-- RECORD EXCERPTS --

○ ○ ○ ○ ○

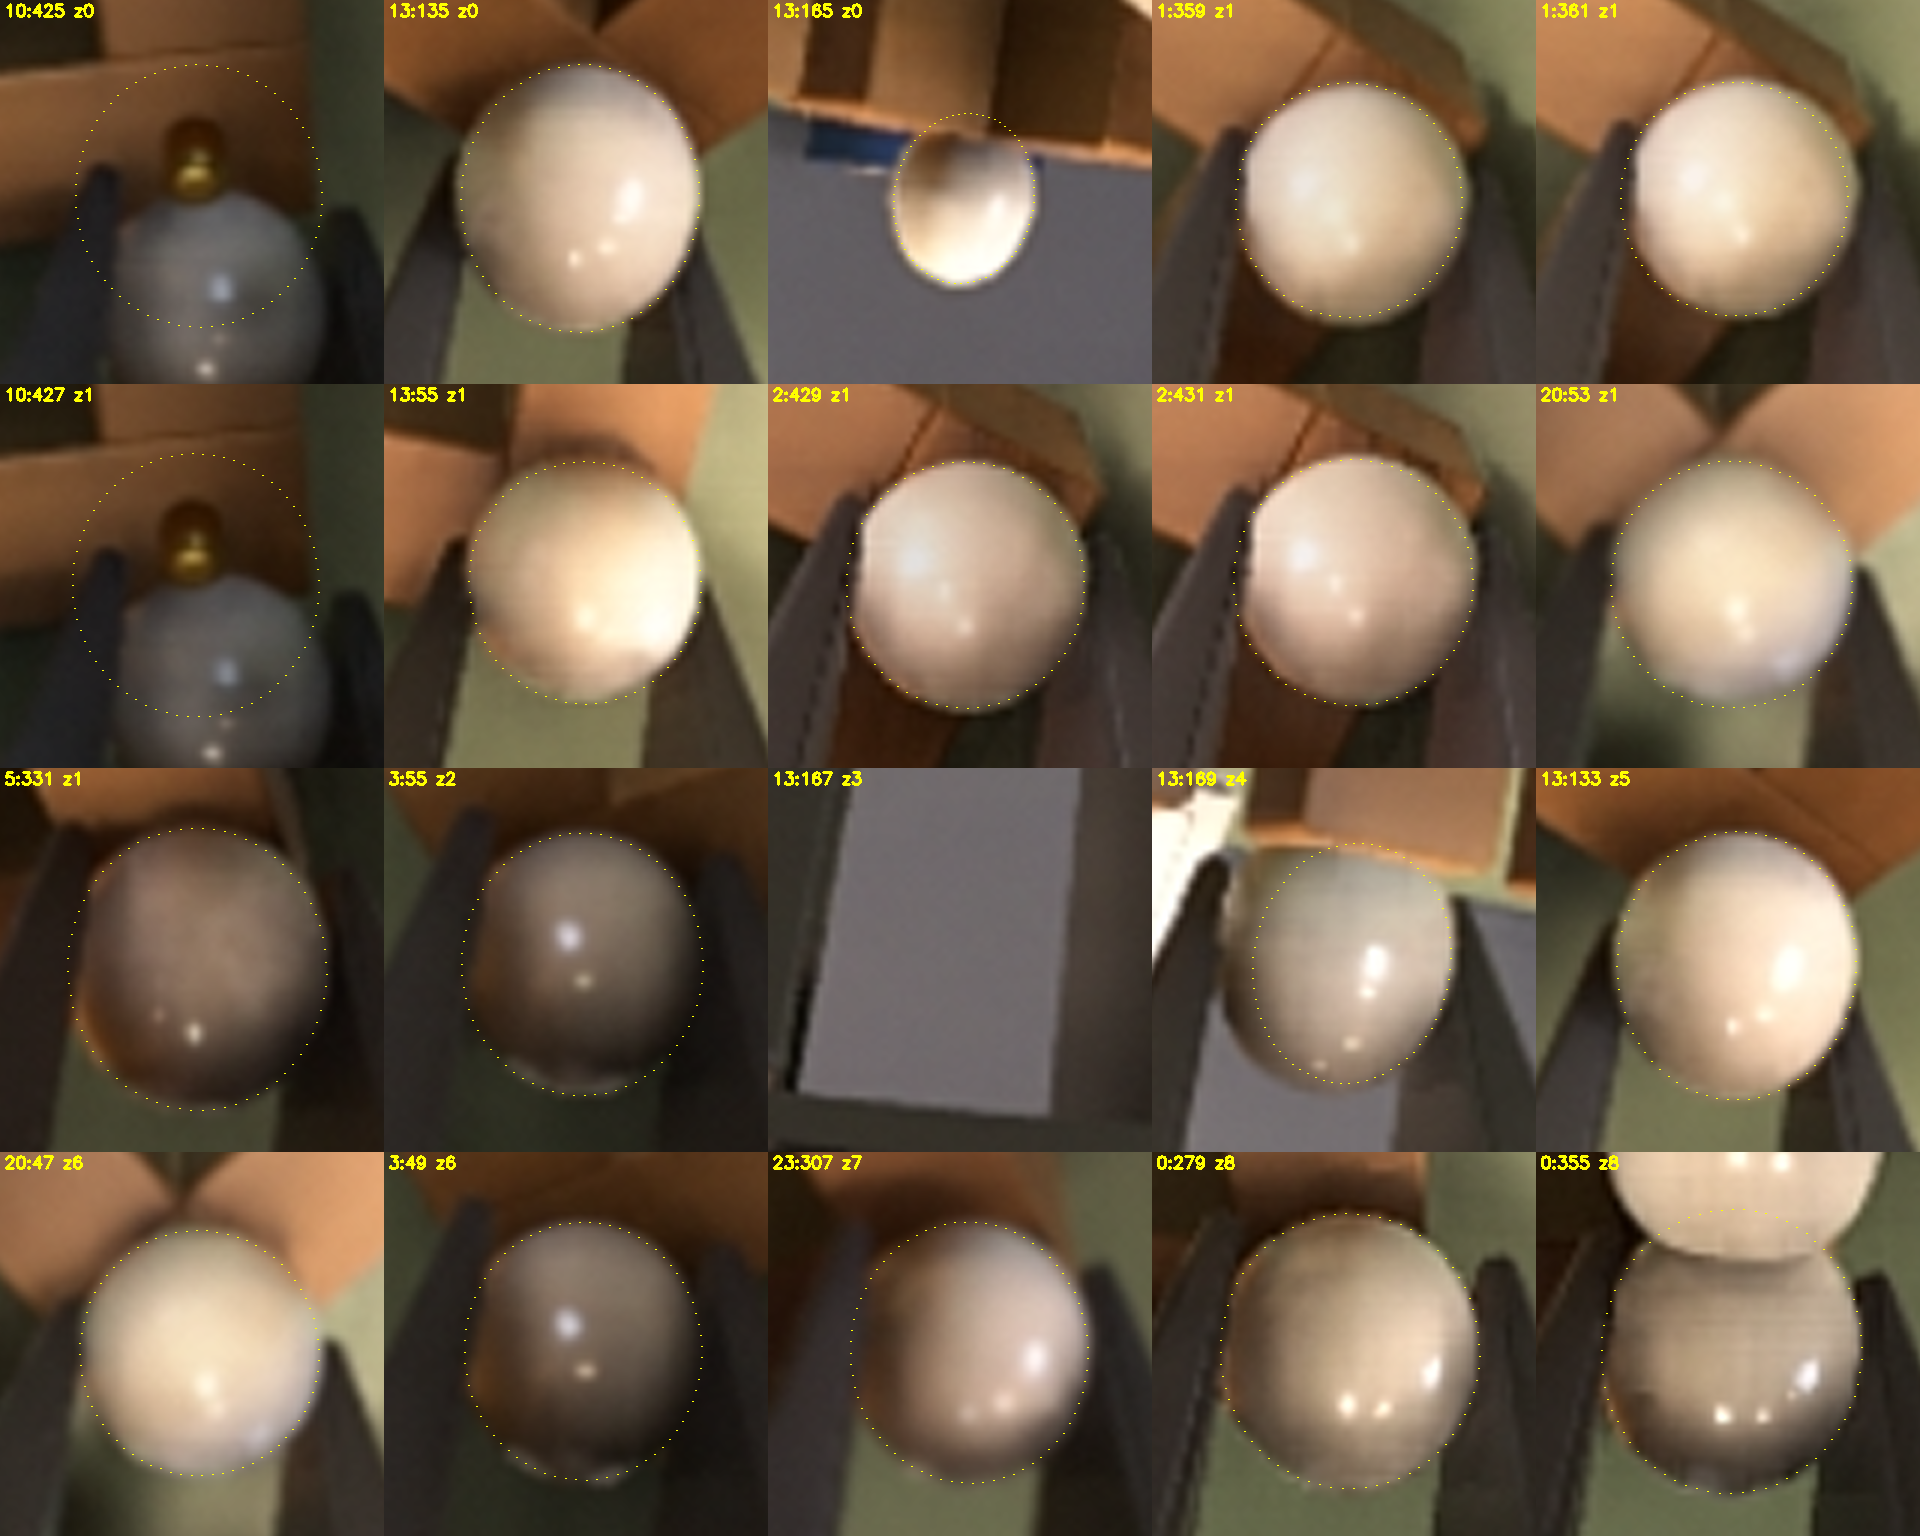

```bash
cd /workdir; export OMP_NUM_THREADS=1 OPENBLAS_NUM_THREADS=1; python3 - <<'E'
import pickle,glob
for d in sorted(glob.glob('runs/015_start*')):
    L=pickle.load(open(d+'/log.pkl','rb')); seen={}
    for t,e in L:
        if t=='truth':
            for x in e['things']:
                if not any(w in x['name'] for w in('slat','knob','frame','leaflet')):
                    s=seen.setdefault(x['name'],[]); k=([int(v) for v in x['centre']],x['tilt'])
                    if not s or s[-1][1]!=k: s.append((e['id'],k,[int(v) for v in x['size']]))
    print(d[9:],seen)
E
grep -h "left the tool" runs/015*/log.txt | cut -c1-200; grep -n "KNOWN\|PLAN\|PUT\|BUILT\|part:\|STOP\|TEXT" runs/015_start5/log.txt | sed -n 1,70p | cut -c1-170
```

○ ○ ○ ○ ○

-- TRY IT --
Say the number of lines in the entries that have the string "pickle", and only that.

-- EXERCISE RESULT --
2